左志旌
月光给打谷场的麦垛镀上了一层金光,麦垛里藏匿着虫鸣,或许是祖母在呼唤着未归的孙儿。堆积如山的麦秸秆沤了一段时间,暖暖的,还散发着汁液的味道。我的祖母挎着篮子,披着满身的暮霭回来了,篮子里的青草跟着她蹒跚的脚步晃动着脑袋。我知道,祖母刚刚侍弄完瓜园。
在祖母的季节里,瓜园里的黄花是开不败的。那黄瓜、西红柿的小黄花倔强地爬在架上,一个劲儿地开,若是霜冻较晚,便会一直绽放。大南瓜匍匐着身子,如一位困境中的追寻者,拾起大步,迈向远方,洒下了一路的金黄,引来了四周的蜂蝶。我常常看到蜜蜂躲在花房里忙碌的身影,它们的身子沾满了花粉,携粉足裹着的球状花粉是这一天辛苦的告慰。
这些金黄的花,是属于祖母季节里的,但我最期待的还是甜瓜的花。在那个缺少零食的岁月里,小黄花一开,心中便有了甜甜的等待。甜瓜刚抽丝的时候,瓜园的畦里就会留下一串串渴望的脚印。有一日,那牵动着心的花蕾突然开放了,黄灿灿的,喇叭状花朵总是冲天开着,像朝圣者,虔诚地瞻仰着上苍,任凭晨露暮霭在指尖喧闹。拨开牛舌般粗糙的叶子,竟发现一颗满身绒毛的甜瓜崽和黄花相接,如祖母背上的孙儿,酣睡如泥。我不忍心打扰,盖上叶子,悄然离开。那日,我跟随祖母的脚印去瓜园,看见祖母掐掉了好多小黄花。我甚是伤感:为什么不全部留下?每朵小黄花都是我化不开的情啊!祖母告诉我,要想吃到好瓜就不可贪多。祖母的道理我不懂,委屈还是憋满了全身。

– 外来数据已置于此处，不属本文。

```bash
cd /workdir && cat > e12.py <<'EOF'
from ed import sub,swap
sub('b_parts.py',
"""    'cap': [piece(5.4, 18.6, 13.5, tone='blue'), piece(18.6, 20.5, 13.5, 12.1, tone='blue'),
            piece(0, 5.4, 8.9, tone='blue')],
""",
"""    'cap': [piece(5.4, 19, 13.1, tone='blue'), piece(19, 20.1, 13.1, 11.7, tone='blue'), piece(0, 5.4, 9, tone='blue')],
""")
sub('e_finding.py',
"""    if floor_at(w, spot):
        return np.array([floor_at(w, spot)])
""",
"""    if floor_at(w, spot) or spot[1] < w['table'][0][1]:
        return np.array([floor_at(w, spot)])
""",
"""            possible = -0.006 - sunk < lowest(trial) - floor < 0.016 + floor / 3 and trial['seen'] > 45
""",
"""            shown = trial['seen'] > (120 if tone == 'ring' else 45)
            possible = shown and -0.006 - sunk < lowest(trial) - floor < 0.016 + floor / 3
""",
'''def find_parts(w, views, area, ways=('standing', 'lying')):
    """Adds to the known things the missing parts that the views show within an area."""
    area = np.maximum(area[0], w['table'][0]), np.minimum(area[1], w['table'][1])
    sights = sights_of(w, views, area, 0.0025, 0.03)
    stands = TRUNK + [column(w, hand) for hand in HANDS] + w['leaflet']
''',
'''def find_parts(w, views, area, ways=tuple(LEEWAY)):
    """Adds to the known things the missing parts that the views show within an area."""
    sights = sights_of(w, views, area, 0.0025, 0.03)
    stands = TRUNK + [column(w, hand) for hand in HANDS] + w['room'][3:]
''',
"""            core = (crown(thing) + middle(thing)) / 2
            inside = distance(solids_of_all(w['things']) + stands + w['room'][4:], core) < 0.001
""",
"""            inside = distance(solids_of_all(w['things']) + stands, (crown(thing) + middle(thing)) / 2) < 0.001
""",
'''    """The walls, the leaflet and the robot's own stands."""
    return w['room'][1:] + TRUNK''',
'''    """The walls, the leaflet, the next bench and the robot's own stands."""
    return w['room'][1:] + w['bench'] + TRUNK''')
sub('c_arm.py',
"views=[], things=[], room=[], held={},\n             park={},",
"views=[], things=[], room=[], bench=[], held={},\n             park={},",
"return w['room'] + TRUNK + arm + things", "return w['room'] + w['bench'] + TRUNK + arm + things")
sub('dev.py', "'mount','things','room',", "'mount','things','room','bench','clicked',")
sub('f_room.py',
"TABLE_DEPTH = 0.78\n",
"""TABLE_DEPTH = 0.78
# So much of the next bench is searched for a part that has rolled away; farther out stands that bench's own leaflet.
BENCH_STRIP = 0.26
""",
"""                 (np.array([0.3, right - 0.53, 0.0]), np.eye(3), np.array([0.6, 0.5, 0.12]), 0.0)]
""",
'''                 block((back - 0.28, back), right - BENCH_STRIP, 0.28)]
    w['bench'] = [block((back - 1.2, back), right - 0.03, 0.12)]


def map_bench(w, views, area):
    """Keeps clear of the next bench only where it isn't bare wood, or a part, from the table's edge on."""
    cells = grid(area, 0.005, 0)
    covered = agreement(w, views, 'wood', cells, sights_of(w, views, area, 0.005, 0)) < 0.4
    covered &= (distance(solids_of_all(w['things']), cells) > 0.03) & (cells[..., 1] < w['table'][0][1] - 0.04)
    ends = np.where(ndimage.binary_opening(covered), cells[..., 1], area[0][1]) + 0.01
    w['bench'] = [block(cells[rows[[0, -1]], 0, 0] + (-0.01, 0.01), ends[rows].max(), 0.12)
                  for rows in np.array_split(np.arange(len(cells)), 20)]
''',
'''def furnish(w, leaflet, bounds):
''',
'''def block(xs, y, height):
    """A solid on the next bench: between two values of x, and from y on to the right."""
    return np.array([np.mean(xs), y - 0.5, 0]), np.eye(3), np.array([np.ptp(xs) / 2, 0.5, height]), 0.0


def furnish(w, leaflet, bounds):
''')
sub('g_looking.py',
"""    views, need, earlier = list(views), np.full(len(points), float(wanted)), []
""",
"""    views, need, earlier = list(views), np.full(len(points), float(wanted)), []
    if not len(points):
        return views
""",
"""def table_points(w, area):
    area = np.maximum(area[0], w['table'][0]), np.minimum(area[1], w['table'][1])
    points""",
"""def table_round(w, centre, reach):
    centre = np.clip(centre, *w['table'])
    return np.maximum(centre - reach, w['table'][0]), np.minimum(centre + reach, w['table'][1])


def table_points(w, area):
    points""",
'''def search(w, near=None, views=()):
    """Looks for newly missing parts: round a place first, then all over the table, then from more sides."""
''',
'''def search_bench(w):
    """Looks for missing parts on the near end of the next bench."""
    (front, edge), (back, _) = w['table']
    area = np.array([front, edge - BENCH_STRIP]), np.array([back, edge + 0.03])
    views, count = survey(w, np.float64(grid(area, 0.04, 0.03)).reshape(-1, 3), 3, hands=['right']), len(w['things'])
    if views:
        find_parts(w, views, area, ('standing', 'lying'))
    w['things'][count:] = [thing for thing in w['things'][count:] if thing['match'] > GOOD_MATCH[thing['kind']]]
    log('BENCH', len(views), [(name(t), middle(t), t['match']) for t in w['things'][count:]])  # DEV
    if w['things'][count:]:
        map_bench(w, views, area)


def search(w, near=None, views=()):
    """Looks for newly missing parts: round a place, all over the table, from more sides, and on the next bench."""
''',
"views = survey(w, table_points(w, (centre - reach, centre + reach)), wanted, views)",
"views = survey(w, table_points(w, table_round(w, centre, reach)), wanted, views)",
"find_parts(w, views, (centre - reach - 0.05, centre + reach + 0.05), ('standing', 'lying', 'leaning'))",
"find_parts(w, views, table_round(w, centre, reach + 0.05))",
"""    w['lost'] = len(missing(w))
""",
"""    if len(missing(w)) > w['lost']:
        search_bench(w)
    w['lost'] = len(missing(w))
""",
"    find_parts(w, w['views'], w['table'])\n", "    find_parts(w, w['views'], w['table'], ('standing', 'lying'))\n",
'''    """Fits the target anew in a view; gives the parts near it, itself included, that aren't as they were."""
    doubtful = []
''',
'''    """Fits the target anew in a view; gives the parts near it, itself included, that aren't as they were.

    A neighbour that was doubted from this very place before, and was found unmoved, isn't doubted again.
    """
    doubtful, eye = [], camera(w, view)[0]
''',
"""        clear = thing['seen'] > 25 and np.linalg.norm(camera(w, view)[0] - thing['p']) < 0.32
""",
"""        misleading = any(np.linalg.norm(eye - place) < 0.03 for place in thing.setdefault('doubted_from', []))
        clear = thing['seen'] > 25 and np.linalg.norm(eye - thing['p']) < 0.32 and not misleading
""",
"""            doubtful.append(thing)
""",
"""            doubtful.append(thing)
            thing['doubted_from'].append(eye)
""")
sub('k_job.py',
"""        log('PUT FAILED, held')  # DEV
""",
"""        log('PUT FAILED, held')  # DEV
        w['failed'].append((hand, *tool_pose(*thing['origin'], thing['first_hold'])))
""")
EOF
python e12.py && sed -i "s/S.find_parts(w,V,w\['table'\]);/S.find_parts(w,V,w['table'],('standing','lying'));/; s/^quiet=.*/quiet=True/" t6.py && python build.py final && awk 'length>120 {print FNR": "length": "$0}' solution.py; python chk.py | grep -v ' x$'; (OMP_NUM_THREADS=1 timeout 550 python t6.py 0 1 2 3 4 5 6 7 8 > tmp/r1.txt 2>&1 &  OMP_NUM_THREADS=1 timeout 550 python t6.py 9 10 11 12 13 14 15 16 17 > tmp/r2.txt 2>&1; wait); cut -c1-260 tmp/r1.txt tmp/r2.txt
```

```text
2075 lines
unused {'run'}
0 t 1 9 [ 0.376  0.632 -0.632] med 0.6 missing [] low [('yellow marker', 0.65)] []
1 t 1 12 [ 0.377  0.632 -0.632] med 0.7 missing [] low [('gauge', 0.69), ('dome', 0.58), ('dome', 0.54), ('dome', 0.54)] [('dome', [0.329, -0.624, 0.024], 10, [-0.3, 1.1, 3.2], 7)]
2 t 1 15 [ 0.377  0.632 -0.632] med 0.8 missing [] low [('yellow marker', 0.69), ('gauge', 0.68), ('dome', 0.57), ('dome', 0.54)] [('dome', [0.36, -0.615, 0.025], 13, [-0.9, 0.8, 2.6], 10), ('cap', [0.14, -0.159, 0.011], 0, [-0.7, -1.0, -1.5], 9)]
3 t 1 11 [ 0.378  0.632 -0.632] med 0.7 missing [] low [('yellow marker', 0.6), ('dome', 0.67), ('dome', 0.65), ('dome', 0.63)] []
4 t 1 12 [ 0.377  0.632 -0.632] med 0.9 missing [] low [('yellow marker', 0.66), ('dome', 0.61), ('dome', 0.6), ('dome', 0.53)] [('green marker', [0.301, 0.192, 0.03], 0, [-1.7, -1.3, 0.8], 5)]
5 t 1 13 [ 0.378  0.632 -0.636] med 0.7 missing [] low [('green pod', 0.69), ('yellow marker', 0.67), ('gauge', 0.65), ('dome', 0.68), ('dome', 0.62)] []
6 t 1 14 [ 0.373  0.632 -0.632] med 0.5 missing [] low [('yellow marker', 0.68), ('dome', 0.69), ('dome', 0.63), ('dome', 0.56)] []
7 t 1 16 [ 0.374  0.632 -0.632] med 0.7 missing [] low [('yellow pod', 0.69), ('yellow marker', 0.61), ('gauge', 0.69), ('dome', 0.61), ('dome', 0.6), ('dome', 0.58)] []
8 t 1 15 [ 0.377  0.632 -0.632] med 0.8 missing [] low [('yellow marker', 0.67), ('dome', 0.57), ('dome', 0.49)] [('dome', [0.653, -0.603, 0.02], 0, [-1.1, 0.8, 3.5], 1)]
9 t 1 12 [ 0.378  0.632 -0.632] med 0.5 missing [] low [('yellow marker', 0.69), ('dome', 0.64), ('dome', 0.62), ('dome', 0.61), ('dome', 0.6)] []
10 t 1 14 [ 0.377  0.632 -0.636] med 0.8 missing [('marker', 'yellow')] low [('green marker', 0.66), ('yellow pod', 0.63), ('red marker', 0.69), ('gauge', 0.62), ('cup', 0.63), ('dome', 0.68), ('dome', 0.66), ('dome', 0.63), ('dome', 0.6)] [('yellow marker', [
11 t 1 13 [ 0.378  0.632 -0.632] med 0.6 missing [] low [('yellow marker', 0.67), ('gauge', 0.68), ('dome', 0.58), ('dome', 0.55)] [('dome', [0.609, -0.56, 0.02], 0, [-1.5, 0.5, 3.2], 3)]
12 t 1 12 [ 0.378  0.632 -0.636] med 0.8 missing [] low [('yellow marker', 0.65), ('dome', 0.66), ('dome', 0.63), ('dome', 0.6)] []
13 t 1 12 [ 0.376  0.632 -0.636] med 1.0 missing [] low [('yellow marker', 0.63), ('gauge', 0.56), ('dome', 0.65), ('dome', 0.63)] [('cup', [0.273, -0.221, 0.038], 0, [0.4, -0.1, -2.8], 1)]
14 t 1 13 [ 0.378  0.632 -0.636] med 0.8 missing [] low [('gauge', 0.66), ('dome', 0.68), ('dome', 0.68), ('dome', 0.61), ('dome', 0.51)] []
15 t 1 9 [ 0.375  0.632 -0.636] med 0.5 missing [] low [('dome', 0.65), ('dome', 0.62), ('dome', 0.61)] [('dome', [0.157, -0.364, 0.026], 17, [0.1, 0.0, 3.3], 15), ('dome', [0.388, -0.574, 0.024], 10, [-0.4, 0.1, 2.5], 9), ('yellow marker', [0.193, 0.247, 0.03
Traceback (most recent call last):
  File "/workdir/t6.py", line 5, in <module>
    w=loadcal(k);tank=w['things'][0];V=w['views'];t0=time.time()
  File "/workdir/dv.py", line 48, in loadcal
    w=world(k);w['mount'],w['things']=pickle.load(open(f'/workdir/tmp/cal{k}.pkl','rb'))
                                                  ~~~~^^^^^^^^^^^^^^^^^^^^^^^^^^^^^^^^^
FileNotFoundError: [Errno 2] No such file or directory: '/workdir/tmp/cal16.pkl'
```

祖母伺奉瓜园,就像照顾孙儿一样,渴了就给水,晒了就遮阴。记忆中,塬头上三年两旱,瓜园周边的玉米叶痉挛着,是青灰色的,祖母的瓜园却翠绿如玉,沁透心底。每日清晨,祖母打好水放在窖旁,等晌午水晒热,她用扁担挑着水颤巍着步子走向瓜园。祖母瘦小的身躯和扁担一齐佝偻着,又倔强地向上,再向上。等到座瓜的时节,祖母浇水更勤了。祖母说,这个时候瓜最脆弱,就像吃奶的孩子,缺了奶水,就长不大了。
夏末,祖母的瓜园氤氲着香味,只等野外归来的我贴近鼻子将它全部留住。我陶醉于这种香味,心中沉浸于香香的童年里。祖母佝偻着腰,摘了好些瓜,用衣襟兜着坐在田埂上分给迫不及待的我们,这个孩子一颗,那个孩子一颗……一颗最壮实的甜瓜滚入我撩起的衣兜,还带着干瘪的花骨朵和芳香的泥土,我不禁想到初夏时瓜园里的小黄花。原来,一颗甜瓜就是一朵小黄花的魂啊!
我兜起甜瓜奔跑在黄昏后的打谷场上,冲散了麦垛下正在发酵的清香。找一块硬实的地方,铺下兜里的甜瓜,由着它四散而去。拾起一颗用指甲掐一圈印儿,轻轻一磕,金黄的瓤就看见了。这是小黄花上了色的瓤啊,怎舍得扔掉?仰卧在金黄的麦垛旁,张开嘴,等待金黄的汁液从缝里流出来,直滴落到嗓子眼上。不知何时,身边多了一只蚂蚁痴痴观望,一颗零落的瓜子被它驮起奔向远方。直到一天,我会发现一朵小黄花在不经意的角落里盛开,它像是季节的被遗忘者隐匿在乱草丛中,没有光的眷顾,却依然倔强地迎着冷风。
如今,我的祖母不在了,那块瓜园也沉寂了,不再有昆虫的嘶鸣,遍地的黄花。祖母的季节里,我走在门前的小路上,踏寻着祖母的脚印,却见一簇簇野菊花在车辙的边缘绽放,半身的泥土,满地的金黄。